Segundo o art. 183º CRP, o Governo é composto por:
·     Primeiro-Ministro. As suas funções estão reguladas no art. 201º, nº 1 CRP. Do ponto de vista administrativo, o Primeiro-Ministro exerce funções de chefia e funções de gestão. No exercício das primeiras, dirige o funcionamento do Governo, coordenando e orientando a atuação de cada um dos Ministros. Ainda no exercício destas, preside ao Conselho de Ministros, referenda os decretos regulamentares e intervém na nomeação de certos funcionários do Estado. No exercício das segundas, administra os serviços próprios da Presidência do Conselho e orienta as diferentes secretarias de Estado integradas na Presidência do Conselho
·     Vice-Primeiros-Ministros. Conforme resulta do art. 185º, nº 1 CRP, compete-lhes substituir o Primeiro-Ministro na sua ausência ou impedimento, substituindo-o na Presidência do Conselho de Ministros e exercer todas as competências que lhe são atribuídas durante o tempo da substituição. Se não houver substituição, os Vice-Primeiros-Ministros coadjuvam e auxiliam o Primeiro-Ministro no exercício das suas funções.
·    Ministros. São os membros do Governo que participam no Conselho de Ministros e exercem funções políticas e administrativas. Os Ministros são iguais entre si em categoria oficial e em estatuto jurídico (princípio da igualdade dos Ministros).

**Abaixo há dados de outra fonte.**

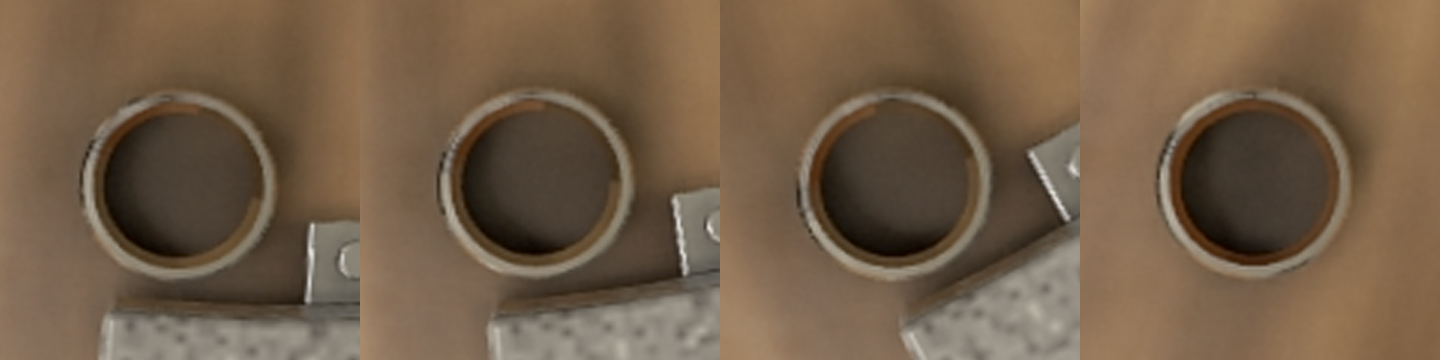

O art. 201º, nº 2 CRP consagra a competência jurídica dos Ministros, mas deixa em aberto quais as competências administrativas dos Ministros que, segundo o Professor FREITAS DO AMARAL, são as seguintes: fazer regulamentos administrativos no âmbito da atuação do seu ministério; nomear, exonerar e promover o pessoal que trabalha no seu ministério; exercer os poder de superior hierárquico sobre todo o pessoal do seu ministério; exercer poderes de superintendência ou de tutela sobre as instituições dependentes do seu ministério ou por ele fiscalizadas; entre outras competências.
·  Secretários de Estado. São membros do Governo com funções administrativas, mas sem funções políticas, não fazendo parte do Conselho de Ministros.
·    Subsecretários de Estado. São a categoria mais jovem do Governo e coadjuvam o respetivo Ministro ou Secretário de Estado.

Atenda-se que não existe qualquer tipo de hierarquia dentro do Governo. O que existe são relações de supremacia ou de subordinação política entre os diferentes membros do Governo, mas não existe hierarquia em sentido jurídico.

Por fim, podemos então concluir que o Estado, enquanto pessoa coletiva pública que prossegue as suas atribuições, estas consagradas legalmente, tem como órgão principal o Governo que, através da pessoa do Primeiro-Ministro, coordena toda a Administração central do Estado.


BIBLIOGRAFIA

DIOGO FREITAS DO AMARAL, Curso de Direito Administrativo – Volume I, 4ª Edição, Almedina, 2015.

JOÃO CAUPERS, Introdução ao Direito Administrativo, 11ª Edição, Âncora Editora, 2013.